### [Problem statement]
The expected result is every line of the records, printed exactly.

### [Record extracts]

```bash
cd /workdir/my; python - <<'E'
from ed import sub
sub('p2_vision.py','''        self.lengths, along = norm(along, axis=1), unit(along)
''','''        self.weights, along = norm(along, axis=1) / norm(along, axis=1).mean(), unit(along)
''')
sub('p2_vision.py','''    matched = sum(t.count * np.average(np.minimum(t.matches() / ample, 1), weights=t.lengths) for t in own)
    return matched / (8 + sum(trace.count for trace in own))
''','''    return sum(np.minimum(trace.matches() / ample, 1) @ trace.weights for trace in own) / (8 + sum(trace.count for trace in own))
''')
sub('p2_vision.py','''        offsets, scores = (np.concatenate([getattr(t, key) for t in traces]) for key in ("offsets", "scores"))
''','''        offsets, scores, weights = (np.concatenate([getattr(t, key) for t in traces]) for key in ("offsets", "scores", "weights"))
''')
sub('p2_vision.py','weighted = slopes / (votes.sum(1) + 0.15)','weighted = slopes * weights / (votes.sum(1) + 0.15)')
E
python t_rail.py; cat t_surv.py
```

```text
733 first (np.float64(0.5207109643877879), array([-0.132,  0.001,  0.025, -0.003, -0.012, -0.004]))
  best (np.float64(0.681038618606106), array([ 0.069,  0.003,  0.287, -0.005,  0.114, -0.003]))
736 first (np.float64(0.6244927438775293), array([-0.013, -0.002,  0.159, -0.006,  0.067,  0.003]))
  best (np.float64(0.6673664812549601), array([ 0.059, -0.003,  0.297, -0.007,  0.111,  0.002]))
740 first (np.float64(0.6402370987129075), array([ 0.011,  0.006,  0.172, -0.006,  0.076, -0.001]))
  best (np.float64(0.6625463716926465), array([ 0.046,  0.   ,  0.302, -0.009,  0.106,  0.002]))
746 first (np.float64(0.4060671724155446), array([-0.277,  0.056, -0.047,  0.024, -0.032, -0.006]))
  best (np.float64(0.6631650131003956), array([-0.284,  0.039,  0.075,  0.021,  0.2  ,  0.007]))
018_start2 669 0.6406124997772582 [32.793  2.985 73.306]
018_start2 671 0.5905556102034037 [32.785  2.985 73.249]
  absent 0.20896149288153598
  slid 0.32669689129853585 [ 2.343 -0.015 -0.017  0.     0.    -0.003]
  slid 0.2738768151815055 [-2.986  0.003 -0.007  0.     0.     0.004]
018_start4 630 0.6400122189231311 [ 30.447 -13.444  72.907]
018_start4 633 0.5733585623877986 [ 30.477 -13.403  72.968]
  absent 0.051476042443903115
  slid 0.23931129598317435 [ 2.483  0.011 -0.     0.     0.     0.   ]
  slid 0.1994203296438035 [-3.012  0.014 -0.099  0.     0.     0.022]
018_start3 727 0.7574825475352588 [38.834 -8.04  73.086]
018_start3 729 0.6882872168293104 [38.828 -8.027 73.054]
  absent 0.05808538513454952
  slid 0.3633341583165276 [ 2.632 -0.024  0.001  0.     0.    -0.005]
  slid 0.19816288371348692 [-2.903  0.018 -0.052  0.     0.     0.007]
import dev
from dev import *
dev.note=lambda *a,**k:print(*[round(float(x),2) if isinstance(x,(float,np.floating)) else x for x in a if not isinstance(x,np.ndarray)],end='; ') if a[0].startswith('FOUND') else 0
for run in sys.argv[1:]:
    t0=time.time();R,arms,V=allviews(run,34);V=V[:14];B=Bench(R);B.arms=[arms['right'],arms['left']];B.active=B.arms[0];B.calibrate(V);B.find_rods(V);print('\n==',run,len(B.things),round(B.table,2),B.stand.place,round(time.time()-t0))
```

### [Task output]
```bash
cd /workdir/my; python - <<'E'
from ed import sub
sub('p2_vision.py','''        self.lengths, along = norm(along, axis=1), unit(along)
''','''        self.weights, along = norm(along, axis=1) / norm(along, axis=1).mean(), unit(along)
''')
sub('p2_vision.py','''    matched = sum(t.count * np.average(np.minimum(t.matches() / ample, 1), weights=t.lengths) for t in own)
    return matched / (8 + sum(trace.count for trace in own))
''','''    return sum(np.minimum(trace.matches() / ample, 1) @ trace.weights for trace in own) / (8 + sum(trace.count for trace in own))
''')
sub('p2_vision.py','''        offsets, scores = (np.concatenate([getattr(t, key) for t in traces]) for key in ("offsets", "scores"))
''','''        offsets, scores, weights = (np.concatenate([getattr(t, key) for t in traces]) for key in ("offsets", "scores", "weights"))
''')
sub('p2_vision.py','weighted = slopes / (votes.sum(1) + 0.15)','weighted = slopes * weights / (votes.sum(1) + 0.15)')
E
python t_rail.py; cat t_surv.py
```

```text
733 first (np.float64(0.5207109643877879), array([-0.132,  0.001,  0.025, -0.003, -0.012, -0.004]))
  best (np.float64(0.681038618606106), array([ 0.069,  0.003,  0.287, -0.005,  0.114, -0.003]))
736 first (np.float64(0.6244927438775293), array([-0.013, -0.002,  0.159, -0.006,  0.067,  0.003]))
  best (np.float64(0.6673664812549601), array([ 0.059, -0.003,  0.297, -0.007,  0.111,  0.002]))
740 first (np.float64(0.6402370987129075), array([ 0.011,  0.006,  0.172, -0.006,  0.076, -0.001]))
  best (np.float64(0.6625463716926465), array([ 0.046,  0.   ,  0.302, -0.009,  0.106,  0.002]))
746 first (np.float64(0.4060671724155446), array([-0.277,  0.056, -0.047,  0.024, -0.032, -0.006]))
  best (np.float64(0.6631650131003956), array([-0.284,  0.039,  0.075,  0.021,  0.2  ,  0.007]))
018_start2 669 0.6406124997772582 [32.793  2.985 73.306]
018_start2 671 0.5905556102034037 [32.785  2.985 73.249]
  absent 0.20896149288153598
  slid 0.32669689129853585 [ 2.343 -0.015 -0.017  0.     0.    -0.003]
  slid 0.2738768151815055 [-2.986  0.003 -0.007  0.     0.     0.004]
018_start4 630 0.6400122189231311 [ 30.447 -13.444  72.907]
018_start4 633 0.5733585623877986 [ 30.477 -13.403  72.968]
  absent 0.051476042443903115
  slid 0.23931129598317435 [ 2.483  0.011 -0.     0.     0.     0.   ]
  slid 0.1994203296438035 [-3.012  0.014 -0.099  0.     0.     0.022]
018_start3 727 0.7574825475352588 [38.834 -8.04  73.086]
018_start3 729 0.6882872168293104 [38.828 -8.027 73.054]
  absent 0.05808538513454952
  slid 0.3633341583165276 [ 2.632 -0.024  0.001  0.     0.    -0.005]
  slid 0.19816288371348692 [-2.903  0.018 -0.052  0.     0.     0.007]
import dev
from dev import *
dev.note=lambda *a,**k:print(*[round(float(x),2) if isinstance(x,(float,np.floating)) else x for x in a if not isinstance(x,np.ndarray)],end='; ') if a[0].startswith('FOUND') else 0
for run in sys.argv[1:]:
    t0=time.time();R,arms,V=allviews(run,34);V=V[:14];B=Bench(R);B.arms=[arms['right'],arms['left']];B.active=B.arms[0];B.calibrate(V);B.find_rods(V);print('\n==',run,len(B.things),round(B.table,2),B.stand.place,round(time.time()-t0))
```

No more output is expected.